Take a look at how we bring everything to life with our custom blockchain development services, blockchain integration, and security audit services. If you’re looking for ready-made solutions, don’t overlook our awesome dApp development and asset tokenization options!


Brief in‑depth details you can take to your steering committee

  • Why go for mirror tokens? They help keep your fund’s legal register off-chain while reflecting ownership on a permissioned chain run by your custodian or transfer agent. This means you can stick with your current legal setup but still take advantage of 24/7 transferability and some cool token-level controls like whitelists and freezes. Check it out here: (bny.com)
  • Why tokenized deposits? Tokenized deposits turn your regular demand deposits into on-chain book entries that the issuing bank manages. This method effectively addresses the “cash on chain” dilemma for things like collateral or margin, all while steering clear of the complications that come with stablecoin exposure. (bny.com)
  • Why Article 12 Matters Article 12 is a real game changer! It officially acknowledges certain digital assets as controllable electronic records. By putting “control” front and center, it paves the way for non-temporal priority, which means your legal team can feel a lot more confident when it comes to enforcing digital collateral. If you want to dive deeper into this, check out this piece from Mayer Brown.
  • Why Swift/ISO 20022 first? The cool thing is, you’re already working with these messages! Plus, big tests with key financial market infrastructures (FMIs) have proven that they can kick off blockchain workflows using an enterprise connector--so there's really no need for a huge overhaul. (swift.com)
  • Why ZK Attestations? ZK attestations are a game changer because they allow you to demonstrate compliance without shuffling around personal identifiable information (PII) in your systems. Plus, they fit perfectly with the shift that public authorities are making towards privacy-preserving payment structures. (imf.org)

If your treasury or collateral team is gearing up to set up tokenized cash/MMF collateral by Q3 2026 and your legal team is still in the waiting game for that signed “perfection by control” memo, we should definitely touch base.

Hey there! How about we set up a 45-minute architecture review? We'll work on aligning your eligibility schedule with tokenized assets, put together a Swift→on‑chain event specification that your Ops team can roll with, and whip up the Article 12 control language for your General Counsel to sign off on. Also, we can sketch out a pilot project that’ll look solid when you present it to the Risk Committee.

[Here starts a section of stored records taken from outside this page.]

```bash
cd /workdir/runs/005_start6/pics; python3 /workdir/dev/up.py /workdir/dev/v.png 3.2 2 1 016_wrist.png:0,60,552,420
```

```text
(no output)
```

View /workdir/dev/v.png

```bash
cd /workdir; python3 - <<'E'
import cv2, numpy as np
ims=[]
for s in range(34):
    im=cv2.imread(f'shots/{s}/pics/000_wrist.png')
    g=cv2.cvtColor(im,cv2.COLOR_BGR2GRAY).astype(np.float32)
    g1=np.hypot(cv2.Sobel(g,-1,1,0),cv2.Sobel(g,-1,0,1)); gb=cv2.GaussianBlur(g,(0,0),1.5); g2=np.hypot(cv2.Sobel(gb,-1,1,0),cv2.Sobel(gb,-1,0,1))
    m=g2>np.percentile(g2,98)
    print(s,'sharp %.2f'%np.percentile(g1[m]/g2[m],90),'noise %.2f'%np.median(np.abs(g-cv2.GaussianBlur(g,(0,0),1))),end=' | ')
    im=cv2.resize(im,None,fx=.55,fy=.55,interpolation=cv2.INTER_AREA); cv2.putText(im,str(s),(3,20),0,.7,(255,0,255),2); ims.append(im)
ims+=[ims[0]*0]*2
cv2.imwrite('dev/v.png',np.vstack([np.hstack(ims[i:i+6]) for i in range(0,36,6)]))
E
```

Check out these fantastic resources from 7Block Labs:

References (selected recent milestones):

  • Tokenized deposits for collateral/margin: BNY got the ball rolling on January 9, 2026. Take a look at the details here.
  • Tokenized MMFs at scale and collateral narratives: BNY and Goldman Sachs have joined forces with their LiquidityDirect + GS DAP, and CNBC has the inside scoop on this exciting development. For all the juicy details, check it out here.
  • Public-chain MMF for qualified investors: JPM MONY has officially launched on Ethereum via Kinexys. If you want to dive deeper into the details, check it out here.
  • Institutional tokenized T-bill/MMF momentum: BlackRock has been making strides with their BUIDL achievements. Check out all the details here.
  • Swift/Chainlink interoperability for ISO 20022→on-chain triggers: Swift is really shaking things up with their new innovations. Check out the details here.
  • UCC Article 12 Adoption and “Perfection by Control” Priority: There are some cool updates on this subject. Check it out here.
  • MAS Project Guardian DvP/custody and tokenized bank liability principles: There’s some really cool stuff happening with this initiative! For all the latest updates, check out the details here.

We're not really into the whole crypto-bro vibe. What we care about is being “audit-passed, regulator-ready, and P&L-visible.” Let's get your collateral actually moving.